Я почувствовала влагу на щеках и поняла, что плачу. Говорить я не могла. Медбрат поцокал языком и сочувственно погладил мою руку.

— Вот и хорошо, Джессика, — сказал он. — Поплачьте, это полезно. Воздействие шока от удара молнии все еще продолжается. Вы в рубашке родились, скажу я вам.

Я молча кивнула и легла на больничные подушки с крахмальными наволочками. Из груди вырвался долгий прерывистый вздох. Значит, все-таки сон. Меня действительно ударило молнией, но все остальное — лишь странный сон, вызванный шоком. Теперь я снова Джессика Тейлор, и никто другой. Я посмотрела на свою руку без обручального кольца, и мне захотелось рыдать от счастья.

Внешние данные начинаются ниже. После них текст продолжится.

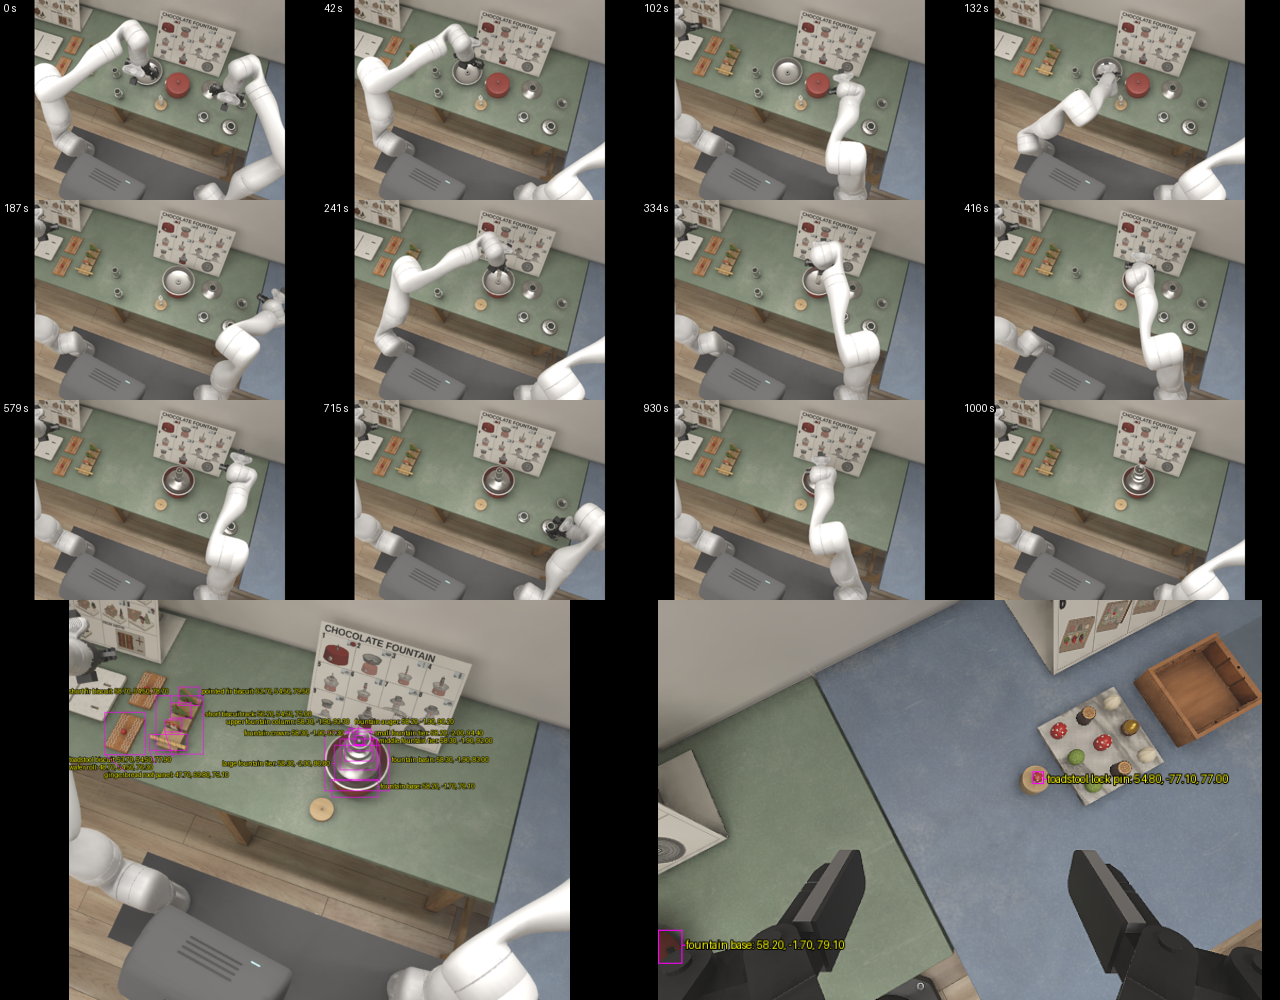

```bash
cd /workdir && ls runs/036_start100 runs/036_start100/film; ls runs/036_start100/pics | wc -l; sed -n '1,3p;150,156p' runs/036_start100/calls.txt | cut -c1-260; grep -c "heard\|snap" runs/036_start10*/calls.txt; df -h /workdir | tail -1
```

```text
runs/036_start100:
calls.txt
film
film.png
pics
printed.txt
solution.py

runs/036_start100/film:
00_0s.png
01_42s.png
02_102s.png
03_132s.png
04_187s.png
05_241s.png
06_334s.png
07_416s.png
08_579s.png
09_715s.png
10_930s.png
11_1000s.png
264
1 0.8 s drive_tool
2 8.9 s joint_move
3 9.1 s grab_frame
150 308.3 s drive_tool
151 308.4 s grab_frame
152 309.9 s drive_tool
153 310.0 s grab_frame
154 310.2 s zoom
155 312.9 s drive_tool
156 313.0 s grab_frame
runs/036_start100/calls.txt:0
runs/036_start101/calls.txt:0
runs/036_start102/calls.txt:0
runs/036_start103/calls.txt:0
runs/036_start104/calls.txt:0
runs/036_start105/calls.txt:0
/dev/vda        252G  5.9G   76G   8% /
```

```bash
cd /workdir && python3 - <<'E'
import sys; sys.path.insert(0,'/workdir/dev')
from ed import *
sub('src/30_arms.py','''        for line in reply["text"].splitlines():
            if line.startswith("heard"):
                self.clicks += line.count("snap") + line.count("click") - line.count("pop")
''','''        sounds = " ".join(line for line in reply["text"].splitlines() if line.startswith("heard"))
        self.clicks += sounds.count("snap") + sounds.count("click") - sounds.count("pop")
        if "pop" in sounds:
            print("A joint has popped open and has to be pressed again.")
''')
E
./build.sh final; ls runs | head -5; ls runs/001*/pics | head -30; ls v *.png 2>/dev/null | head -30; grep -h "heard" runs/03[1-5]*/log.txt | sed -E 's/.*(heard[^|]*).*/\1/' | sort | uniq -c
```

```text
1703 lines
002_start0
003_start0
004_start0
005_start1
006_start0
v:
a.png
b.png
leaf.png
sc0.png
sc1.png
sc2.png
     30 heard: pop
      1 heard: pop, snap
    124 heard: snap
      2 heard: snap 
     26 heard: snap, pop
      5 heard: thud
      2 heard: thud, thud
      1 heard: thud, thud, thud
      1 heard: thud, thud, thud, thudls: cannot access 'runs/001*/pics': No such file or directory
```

Медбрат вышел из палаты, чтобы поискать в коридоре веник и совок. Никто не прятался за дверью, никто не пытался называть меня мамой и женой. Как только медбрат отошел подальше, я уткнулась лицом в подушку и разревелась.


Я никак не могла понять, как работало мое сознание, пока я спала. Мне казалось, что я получила гораздо более серьезные травмы. На самом деле не было ни капельницы, ни проводов, ни кардиомониторов, регистрирующих работу сердца, ни забинтованного плеча. Я почти не пострадала, хотя уже приготовилась к самому худшему.

Вскоре после довольно скудного завтрака, состоящего из кукурузных хлопьев и тоста, меня навестил молоденький интерн-китаец. Он представился доктором Ченом и уверил меня в том, что я чрезвычайно легко отделалась.

— У вас небольшие ожоги на спине и на плече, — сказал он. — Мы лишь наложили повязки, чтобы предотвратить инфекцию, но ожоги поверхностные, через несколько дней они заживут, даже следов не останется.

— Значит, никакой антисептической мази не надо? — спросила я.

Он покачал головой, глядя на медкарту, висящую на спинке кровати.

— Вас поместили в палату только потому, что вы не приходили в сознание. Ночью каждые два часа мы наблюдали вас и нашли ваше состояние удовлетворительным.